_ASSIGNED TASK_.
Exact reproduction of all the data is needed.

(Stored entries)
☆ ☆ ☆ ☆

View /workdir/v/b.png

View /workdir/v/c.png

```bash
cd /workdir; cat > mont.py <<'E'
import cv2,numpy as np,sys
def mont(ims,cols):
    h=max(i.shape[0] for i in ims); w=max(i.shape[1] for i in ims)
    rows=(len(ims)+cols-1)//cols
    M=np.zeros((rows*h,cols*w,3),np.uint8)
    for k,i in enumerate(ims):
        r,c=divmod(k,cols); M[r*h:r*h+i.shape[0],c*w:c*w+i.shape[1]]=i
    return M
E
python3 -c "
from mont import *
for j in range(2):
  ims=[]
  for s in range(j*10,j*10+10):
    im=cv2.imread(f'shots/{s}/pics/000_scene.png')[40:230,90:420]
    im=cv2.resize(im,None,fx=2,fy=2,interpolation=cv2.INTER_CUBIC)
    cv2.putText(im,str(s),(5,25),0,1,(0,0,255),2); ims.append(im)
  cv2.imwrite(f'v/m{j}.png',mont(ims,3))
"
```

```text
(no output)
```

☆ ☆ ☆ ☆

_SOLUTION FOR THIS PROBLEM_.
View /workdir/v/b.png

View /workdir/v/c.png

```bash
cd /workdir; cat > mont.py <<'E'
import cv2,numpy as np,sys
def mont(ims,cols):
    h=max(i.shape[0] for i in ims); w=max(i.shape[1] for i in ims)
    rows=(len(ims)+cols-1)//cols
    M=np.zeros((rows*h,cols*w,3),np.uint8)
    for k,i in enumerate(ims):
        r,c=divmod(k,cols); M[r*h:r*h+i.shape[0],c*w:c*w+i.shape[1]]=i
    return M
E
python3 -c "
from mont import *
for j in range(2):
  ims=[]
  for s in range(j*10,j*10+10):
    im=cv2.imread(f'shots/{s}/pics/000_scene.png')[40:230,90:420]
    im=cv2.resize(im,None,fx=2,fy=2,interpolation=cv2.INTER_CUBIC)
    cv2.putText(im,str(s),(5,25),0,1,(0,0,255),2); ims.append(im)
  cv2.imwrite(f'v/m{j}.png',mont(ims,3))
"
```

```text
(no output)
```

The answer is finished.